Before filing an ITR, there are a few things to keep in mind.

For taxpayers, submitting an income tax return (ITR) is a must-do chore. In recent years, an increasing number of income taxpayers in the country have begun filing ITRs, offering assistance to the tax department.

The government has suggested a number of new income tax policies in the Union Budget 2022. Taxpayers must read through these measures and understand the details.

TAX ON CRYPTOCURRENCY

According to Revenue Secretary Tarun Bajaj, income tax return forms would include a distinct section for disclosing cryptocurrency gains and paying taxes starting next year.

From April 1, the government would levy a 30% tax, plus cess and surcharges, on such transactions, in the same way as it does on horse racing winnings or other speculative trades.

Read More…

[pt_view id=”baa39696xe”]

JB Mohapatra, head of the Central Board of Direct Taxes (CBDT), stated that “taxability of crypto-currency is certain for this financial year as well.” Investors in cryptocurrencies should be aware that transactions made before April 2022 would not be tax-free, according to him.

TAXPAYERS HAVE TWO YEARS TO FILE AN UPDATED ITR.

The government has proposed allowing taxpayers to file an updated return on additional tax payment within two years after the end of the applicable assessment year.

This, said to Finance Minister Nirmala Sitharaman, will allow taxpayers to remedy any omissions or errors in appropriately assessing their income for tax payment.

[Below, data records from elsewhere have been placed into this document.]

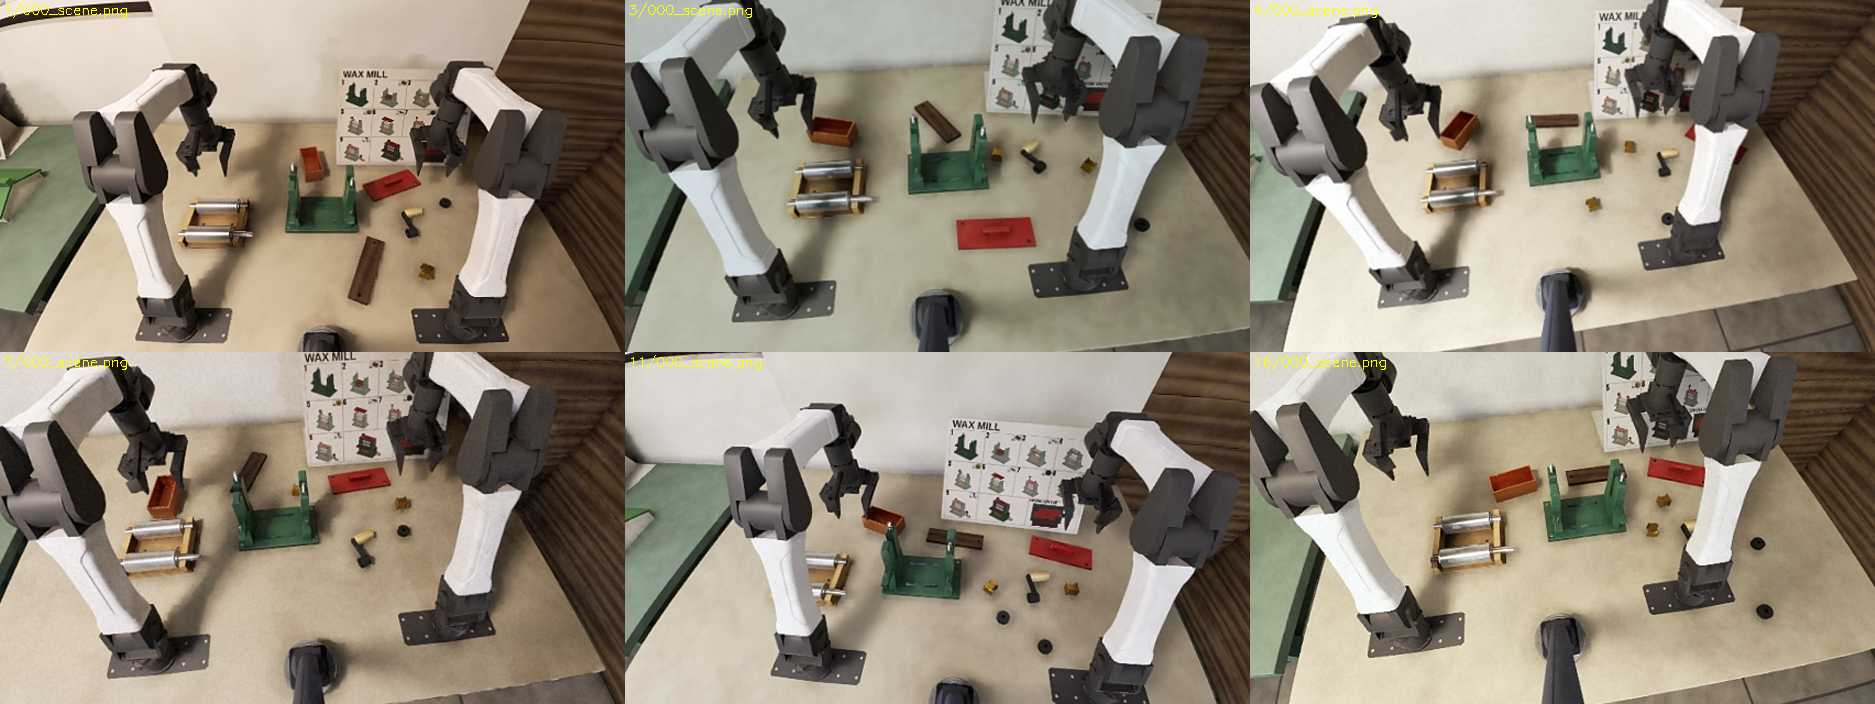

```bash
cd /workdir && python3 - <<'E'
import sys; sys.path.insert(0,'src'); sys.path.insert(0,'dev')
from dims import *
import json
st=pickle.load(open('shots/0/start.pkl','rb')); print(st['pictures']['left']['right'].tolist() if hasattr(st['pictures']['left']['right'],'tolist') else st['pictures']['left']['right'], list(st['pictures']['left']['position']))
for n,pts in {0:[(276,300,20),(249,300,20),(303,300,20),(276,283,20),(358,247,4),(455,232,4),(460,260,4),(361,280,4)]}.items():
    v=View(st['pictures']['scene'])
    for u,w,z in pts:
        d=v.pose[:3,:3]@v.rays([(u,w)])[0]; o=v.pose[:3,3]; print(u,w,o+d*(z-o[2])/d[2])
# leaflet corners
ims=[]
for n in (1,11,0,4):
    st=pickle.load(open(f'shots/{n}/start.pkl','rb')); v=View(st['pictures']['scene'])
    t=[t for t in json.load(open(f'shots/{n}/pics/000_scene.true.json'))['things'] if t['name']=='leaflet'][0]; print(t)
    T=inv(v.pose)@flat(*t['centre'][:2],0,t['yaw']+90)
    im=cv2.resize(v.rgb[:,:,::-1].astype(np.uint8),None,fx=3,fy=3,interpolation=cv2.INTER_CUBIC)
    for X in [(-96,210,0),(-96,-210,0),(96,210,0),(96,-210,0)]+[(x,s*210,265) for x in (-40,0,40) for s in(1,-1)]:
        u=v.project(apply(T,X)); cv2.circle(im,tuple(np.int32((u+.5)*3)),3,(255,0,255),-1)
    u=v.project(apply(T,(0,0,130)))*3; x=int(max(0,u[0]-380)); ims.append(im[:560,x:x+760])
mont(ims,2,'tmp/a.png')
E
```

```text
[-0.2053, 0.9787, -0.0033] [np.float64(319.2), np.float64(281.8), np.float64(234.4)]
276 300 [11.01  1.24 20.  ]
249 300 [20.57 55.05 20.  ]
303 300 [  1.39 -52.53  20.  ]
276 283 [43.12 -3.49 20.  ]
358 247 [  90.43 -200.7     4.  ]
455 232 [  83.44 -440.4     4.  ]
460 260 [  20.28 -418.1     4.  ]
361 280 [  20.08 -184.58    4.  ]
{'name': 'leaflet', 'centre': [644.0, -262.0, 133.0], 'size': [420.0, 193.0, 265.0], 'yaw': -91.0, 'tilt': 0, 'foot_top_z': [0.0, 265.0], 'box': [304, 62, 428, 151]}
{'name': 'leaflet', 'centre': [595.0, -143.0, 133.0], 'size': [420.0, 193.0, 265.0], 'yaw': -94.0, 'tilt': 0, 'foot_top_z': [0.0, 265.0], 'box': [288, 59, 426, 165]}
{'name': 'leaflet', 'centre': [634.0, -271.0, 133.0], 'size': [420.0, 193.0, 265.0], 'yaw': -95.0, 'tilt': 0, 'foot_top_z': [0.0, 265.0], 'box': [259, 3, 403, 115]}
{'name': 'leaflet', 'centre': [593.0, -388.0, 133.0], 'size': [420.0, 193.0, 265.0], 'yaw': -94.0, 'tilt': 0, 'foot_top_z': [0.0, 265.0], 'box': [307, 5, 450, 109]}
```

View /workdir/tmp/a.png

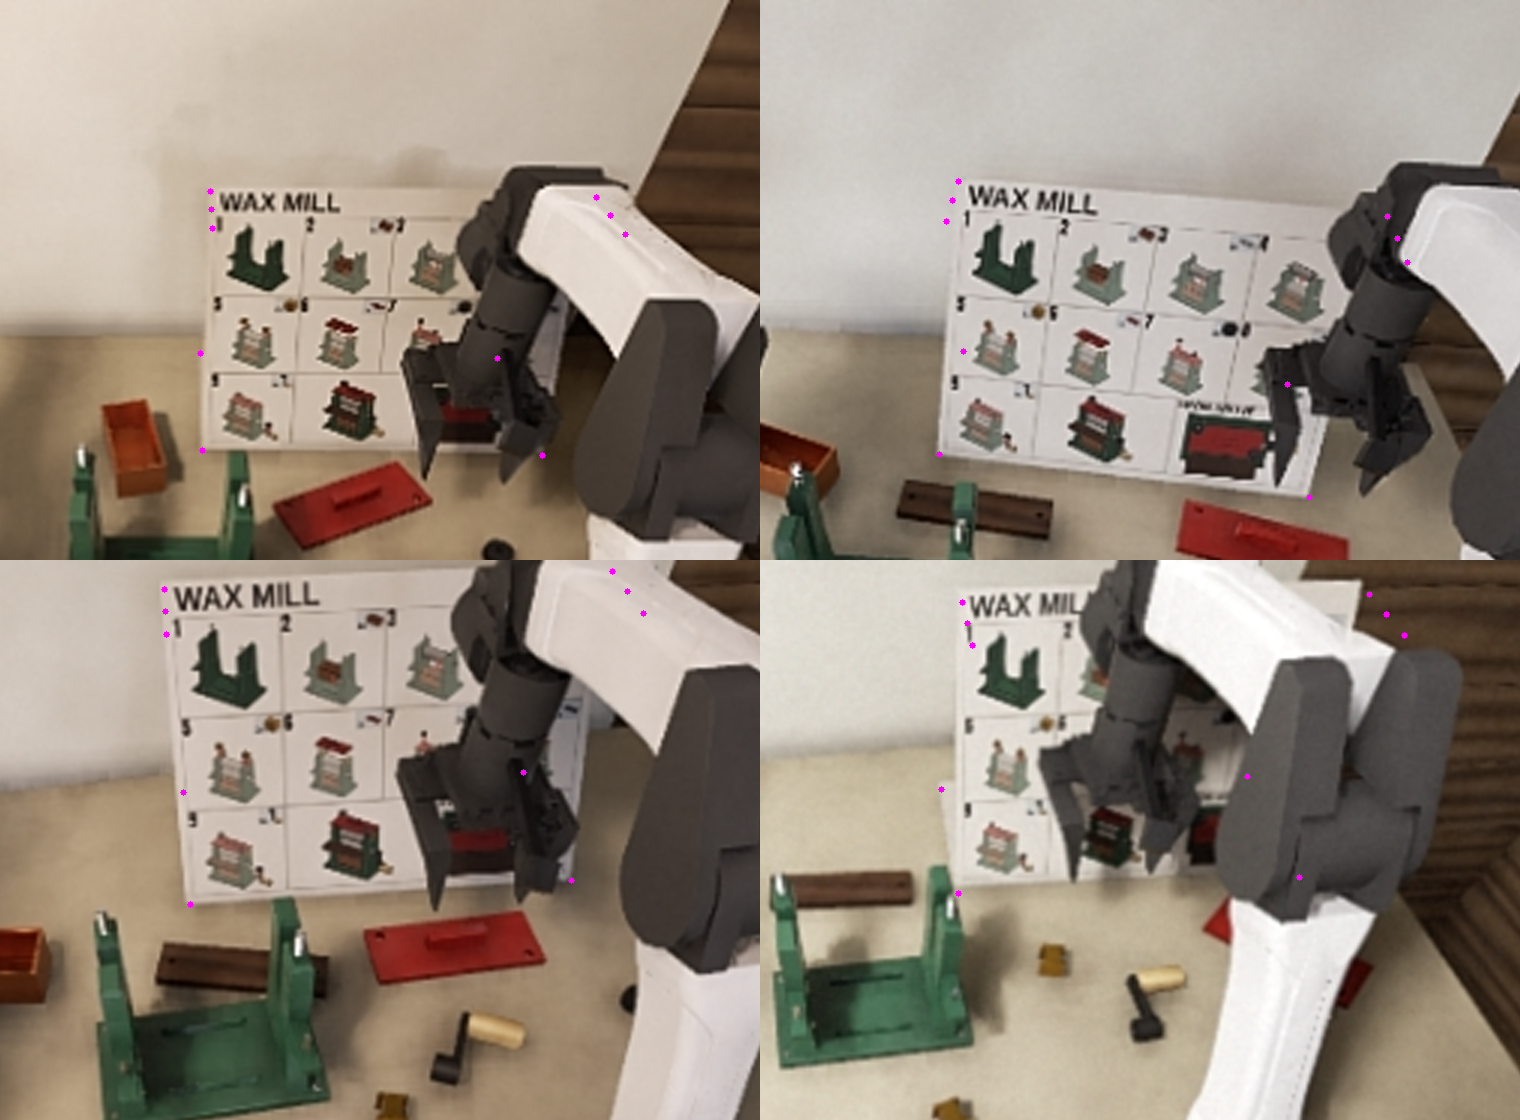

She noted that while the department currently goes through a lengthy adjudication procedure if it discovers that some revenue has been omitted by the assessee, the new approach would restore faith in the taxpayer.

TAX EXEMPTIONS FOR DISABLED PEOPLE

Only if a lump sum payment or annuity is offered to the differently abled person upon the subscriber’s death is the parent or guardian eligible for a tax deduction when they purchase an insurance plan for the differently abled person.

The government proposed in Budget 2022 to allow payment of an annuity and lump sum amount to differently-abled dependents during the lifetime of parents/guardians, if subscribers reach the age of sixty.

EMPLOYEES OF THE GOVERNMENT GET A TAX REFUND

To bring state government employees’ social security benefits up to par with those of central government employees, the government has suggested raising the tax deduction limit on an employer’s contribution to a state government employee’s National Pension System (NPS) account from 10% to 14%.